Nicaraguan Coffee Farmer Speaks At Denison About Globalization
Date of Event: October 28, 2002
Posted: October 25, 2002
A 31-year-old coffee farmer from Neuva Segovia, Nicaragua will speak on "What's in Your Coffee?" at 7 p.m. on Monday (Oct. 28) in Denison University's Slayter Auditorium. The talk by Alexa Marin Colindras will focus on how globalization has affected the coffee trade.
Coffee prices on the world market started a downward slide in 2000 that has caused escalating unemployment, landlessness and hunger among small-scale farmers and coffee pickers throughout the coffee-growing world, says Amy Ard, chaplain at Denison. The San Francisco Chronicle reported last year that producer prices had plummeted to an all-time low while retail prices were at an all-time high.

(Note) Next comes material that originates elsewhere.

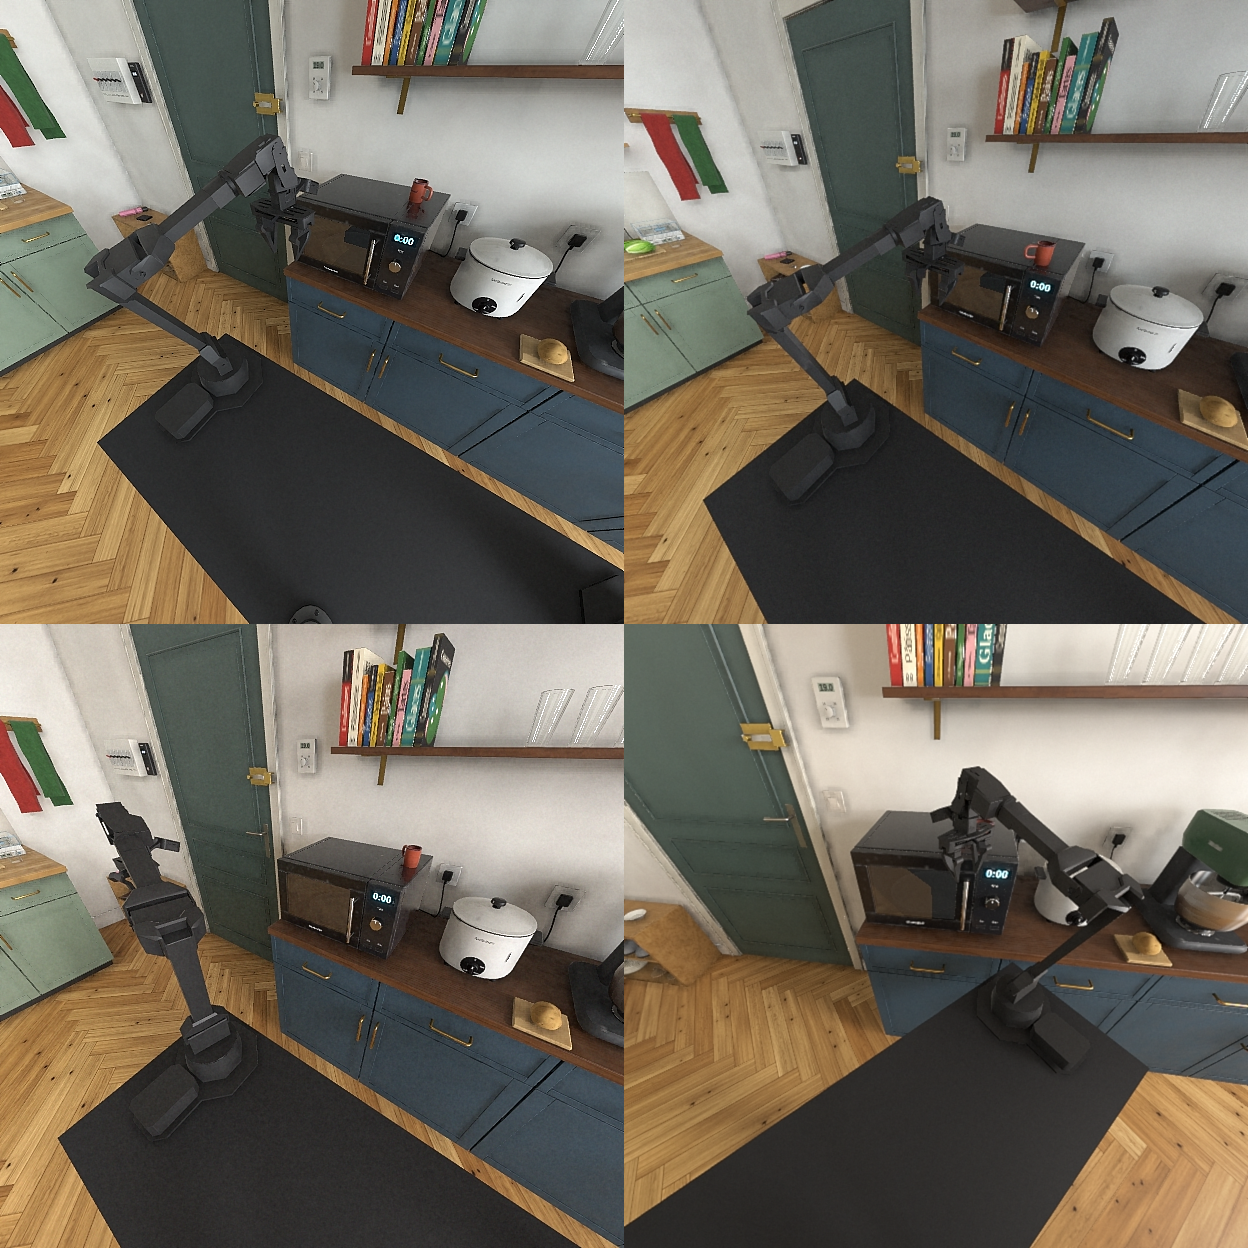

Colindras became a member of the Prodecoop farmer cooperative in 1994 and now serves as its treasurer and vice president. She demonstrates the concrete impacts of local organizing for global justice through promoting Fair Trade coffee. To improve conditions for small coffee farmers, the "Fair Trade Certified" label program has been organized. The program's aim is to ensure fair wages for coffee workers, cooperative work places, the removal of exploitative middlemen, environmental sustainability and public accountability for people throughout the developing world.
Denison University, founded in 1831, is an independent, residential liberal arts institution located in Granville, Ohio. A highly selective college enrolling 2,100 full-time undergraduate students from all 50 states and dozens of foreign countries, Denison is a place where innovative faculty and motivated students collaborate in rigorous scholarship, civic engagement and the cultivation of independent thinking.